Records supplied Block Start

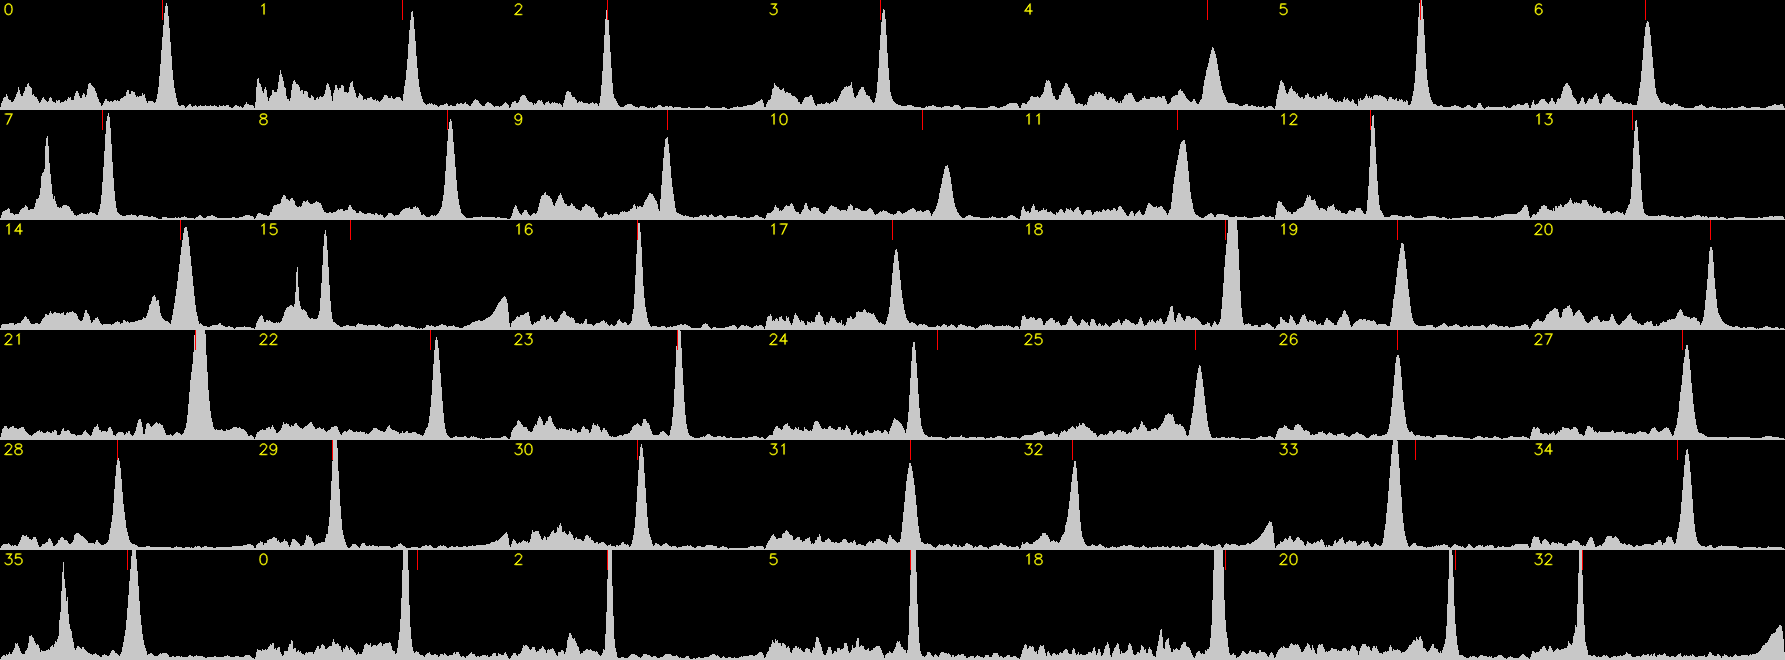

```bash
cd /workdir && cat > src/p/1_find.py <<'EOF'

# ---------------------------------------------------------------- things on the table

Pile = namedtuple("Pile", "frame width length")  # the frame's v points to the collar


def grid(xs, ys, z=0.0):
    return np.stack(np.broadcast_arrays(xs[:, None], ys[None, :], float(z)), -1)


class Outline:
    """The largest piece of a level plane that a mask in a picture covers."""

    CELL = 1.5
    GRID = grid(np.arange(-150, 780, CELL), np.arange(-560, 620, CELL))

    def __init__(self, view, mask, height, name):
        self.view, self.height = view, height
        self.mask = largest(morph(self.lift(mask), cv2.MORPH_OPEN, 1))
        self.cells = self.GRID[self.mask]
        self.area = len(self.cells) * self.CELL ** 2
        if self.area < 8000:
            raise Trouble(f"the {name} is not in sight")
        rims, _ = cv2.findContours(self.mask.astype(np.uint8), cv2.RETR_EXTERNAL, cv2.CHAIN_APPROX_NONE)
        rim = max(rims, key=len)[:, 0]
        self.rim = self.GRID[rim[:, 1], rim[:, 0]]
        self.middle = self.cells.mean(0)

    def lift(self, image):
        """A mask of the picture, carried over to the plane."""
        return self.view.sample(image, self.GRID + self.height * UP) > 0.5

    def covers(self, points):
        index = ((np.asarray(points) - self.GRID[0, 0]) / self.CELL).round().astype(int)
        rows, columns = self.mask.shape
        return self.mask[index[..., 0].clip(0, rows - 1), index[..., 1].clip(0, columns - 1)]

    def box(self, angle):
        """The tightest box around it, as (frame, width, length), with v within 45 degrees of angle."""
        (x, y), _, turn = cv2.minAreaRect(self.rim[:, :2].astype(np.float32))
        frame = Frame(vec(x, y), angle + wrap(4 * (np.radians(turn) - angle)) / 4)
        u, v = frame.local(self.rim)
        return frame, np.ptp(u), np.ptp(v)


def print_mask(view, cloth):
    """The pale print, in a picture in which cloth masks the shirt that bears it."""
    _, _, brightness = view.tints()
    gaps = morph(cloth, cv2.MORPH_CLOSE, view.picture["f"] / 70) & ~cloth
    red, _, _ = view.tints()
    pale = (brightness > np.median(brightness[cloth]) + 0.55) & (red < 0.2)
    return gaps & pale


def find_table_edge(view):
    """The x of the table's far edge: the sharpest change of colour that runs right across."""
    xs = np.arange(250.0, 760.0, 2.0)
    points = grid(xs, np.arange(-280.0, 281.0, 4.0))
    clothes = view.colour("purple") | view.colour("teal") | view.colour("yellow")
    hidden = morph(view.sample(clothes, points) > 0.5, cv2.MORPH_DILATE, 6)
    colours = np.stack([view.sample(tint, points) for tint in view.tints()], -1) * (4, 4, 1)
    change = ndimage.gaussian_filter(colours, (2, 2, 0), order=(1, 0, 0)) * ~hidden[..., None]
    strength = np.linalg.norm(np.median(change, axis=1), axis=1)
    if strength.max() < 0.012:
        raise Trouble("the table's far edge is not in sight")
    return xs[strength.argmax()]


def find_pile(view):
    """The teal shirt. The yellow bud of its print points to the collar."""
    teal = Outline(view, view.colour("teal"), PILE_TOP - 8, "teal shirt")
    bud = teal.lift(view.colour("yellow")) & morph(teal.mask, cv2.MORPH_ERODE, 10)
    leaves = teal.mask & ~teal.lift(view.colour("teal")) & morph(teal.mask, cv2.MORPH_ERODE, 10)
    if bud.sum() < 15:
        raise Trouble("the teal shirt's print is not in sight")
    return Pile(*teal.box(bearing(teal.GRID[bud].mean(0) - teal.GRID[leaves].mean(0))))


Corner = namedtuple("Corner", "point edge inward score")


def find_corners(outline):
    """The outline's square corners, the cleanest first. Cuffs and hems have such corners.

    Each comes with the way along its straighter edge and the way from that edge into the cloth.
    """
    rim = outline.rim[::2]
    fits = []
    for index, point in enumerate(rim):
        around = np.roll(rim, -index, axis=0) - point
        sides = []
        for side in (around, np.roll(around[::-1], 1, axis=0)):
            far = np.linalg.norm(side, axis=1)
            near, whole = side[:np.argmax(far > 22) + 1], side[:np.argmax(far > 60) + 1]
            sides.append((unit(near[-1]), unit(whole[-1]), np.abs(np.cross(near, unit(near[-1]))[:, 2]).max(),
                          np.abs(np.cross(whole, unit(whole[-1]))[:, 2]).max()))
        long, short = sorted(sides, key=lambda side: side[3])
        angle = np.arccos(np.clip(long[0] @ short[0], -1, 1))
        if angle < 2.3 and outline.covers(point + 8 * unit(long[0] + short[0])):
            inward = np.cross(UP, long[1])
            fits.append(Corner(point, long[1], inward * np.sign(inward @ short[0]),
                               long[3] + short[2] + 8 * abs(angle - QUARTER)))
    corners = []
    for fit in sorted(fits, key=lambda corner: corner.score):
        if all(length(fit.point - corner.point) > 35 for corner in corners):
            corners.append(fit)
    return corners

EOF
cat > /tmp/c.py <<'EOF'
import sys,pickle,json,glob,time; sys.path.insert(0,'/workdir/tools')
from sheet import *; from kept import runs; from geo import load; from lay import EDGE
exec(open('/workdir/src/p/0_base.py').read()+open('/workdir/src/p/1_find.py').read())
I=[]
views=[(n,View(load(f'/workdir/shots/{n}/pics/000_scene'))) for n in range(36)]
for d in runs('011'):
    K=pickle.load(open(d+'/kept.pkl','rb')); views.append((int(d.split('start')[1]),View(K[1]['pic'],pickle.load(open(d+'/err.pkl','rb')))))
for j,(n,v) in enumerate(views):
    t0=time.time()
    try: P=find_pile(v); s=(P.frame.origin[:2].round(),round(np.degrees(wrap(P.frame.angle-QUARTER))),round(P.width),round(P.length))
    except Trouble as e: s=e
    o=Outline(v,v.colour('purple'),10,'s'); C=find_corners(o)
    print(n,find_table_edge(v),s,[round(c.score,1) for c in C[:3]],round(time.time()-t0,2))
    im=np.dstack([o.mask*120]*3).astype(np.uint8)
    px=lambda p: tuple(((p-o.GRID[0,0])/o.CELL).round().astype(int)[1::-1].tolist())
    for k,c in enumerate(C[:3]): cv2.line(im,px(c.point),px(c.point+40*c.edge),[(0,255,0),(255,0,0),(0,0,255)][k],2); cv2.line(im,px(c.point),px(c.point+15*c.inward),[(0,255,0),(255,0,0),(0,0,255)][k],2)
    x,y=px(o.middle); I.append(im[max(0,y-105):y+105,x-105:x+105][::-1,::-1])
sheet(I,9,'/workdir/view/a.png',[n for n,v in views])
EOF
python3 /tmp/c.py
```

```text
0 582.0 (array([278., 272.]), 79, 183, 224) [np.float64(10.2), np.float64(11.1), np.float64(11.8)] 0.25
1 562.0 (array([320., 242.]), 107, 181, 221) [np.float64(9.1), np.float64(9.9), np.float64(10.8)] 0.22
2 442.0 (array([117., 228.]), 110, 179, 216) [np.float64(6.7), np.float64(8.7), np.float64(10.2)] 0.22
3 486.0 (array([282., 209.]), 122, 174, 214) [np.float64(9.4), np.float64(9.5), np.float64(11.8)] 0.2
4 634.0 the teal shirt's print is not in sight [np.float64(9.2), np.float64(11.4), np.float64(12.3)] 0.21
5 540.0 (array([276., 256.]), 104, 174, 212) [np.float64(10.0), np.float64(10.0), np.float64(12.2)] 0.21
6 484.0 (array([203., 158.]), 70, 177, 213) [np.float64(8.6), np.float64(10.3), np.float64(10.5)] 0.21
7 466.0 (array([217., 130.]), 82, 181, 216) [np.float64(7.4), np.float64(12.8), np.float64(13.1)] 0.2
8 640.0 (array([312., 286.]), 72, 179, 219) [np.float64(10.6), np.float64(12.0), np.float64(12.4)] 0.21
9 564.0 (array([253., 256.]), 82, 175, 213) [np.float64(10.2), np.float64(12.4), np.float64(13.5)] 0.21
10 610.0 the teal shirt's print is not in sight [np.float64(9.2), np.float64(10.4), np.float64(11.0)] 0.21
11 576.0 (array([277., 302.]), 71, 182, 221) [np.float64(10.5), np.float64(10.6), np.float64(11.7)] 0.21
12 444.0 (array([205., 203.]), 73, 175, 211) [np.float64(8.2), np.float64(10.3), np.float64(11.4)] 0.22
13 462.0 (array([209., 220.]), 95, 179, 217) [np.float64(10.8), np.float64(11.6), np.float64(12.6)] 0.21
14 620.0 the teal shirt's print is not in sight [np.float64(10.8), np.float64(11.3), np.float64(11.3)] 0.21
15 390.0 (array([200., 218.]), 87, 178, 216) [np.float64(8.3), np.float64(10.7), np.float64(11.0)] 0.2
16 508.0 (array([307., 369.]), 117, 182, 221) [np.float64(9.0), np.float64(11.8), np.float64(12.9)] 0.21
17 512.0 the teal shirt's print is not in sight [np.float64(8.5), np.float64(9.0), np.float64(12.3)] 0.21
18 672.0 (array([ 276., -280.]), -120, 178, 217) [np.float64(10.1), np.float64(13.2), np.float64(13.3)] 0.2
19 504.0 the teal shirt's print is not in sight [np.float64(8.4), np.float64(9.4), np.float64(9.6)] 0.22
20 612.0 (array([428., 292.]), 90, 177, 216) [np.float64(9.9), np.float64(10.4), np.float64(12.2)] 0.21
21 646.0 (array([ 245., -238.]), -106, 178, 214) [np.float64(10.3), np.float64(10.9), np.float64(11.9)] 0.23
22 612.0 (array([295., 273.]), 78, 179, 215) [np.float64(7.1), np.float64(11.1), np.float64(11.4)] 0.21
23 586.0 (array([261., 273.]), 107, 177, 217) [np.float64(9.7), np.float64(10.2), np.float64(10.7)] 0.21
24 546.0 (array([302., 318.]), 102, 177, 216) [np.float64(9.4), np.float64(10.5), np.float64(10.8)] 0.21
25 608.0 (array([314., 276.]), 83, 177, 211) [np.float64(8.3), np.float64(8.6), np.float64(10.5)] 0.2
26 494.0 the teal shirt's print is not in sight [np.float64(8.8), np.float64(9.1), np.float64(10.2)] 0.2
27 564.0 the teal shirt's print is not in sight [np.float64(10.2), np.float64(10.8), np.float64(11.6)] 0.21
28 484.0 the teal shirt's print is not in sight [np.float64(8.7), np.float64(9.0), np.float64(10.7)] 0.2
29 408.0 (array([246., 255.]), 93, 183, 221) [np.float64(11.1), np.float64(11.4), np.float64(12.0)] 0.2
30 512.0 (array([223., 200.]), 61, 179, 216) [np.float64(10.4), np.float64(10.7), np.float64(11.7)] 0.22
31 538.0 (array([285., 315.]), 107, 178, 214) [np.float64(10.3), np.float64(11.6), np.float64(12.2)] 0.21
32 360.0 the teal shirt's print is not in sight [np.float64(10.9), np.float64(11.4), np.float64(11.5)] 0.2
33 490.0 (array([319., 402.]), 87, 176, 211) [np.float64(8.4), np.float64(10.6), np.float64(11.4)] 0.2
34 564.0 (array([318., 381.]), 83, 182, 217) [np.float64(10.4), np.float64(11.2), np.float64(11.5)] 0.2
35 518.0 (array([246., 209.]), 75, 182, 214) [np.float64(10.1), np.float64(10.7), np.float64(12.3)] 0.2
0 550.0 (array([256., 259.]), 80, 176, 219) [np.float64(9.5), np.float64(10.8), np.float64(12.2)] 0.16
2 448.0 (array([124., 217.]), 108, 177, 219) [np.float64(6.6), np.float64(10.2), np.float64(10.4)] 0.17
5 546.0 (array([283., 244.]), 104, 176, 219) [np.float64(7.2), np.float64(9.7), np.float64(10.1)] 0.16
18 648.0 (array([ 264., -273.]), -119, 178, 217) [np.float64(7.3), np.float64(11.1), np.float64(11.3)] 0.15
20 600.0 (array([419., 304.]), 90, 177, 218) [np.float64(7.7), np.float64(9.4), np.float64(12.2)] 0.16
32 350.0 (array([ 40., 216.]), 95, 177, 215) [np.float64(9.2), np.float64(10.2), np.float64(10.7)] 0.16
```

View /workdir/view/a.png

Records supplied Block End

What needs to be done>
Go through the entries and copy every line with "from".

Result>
    Each comes with the way along its straighter edge and the way from that edge into the cloth.
from sheet import *; from kept import runs; from geo import load; from lay import EDGE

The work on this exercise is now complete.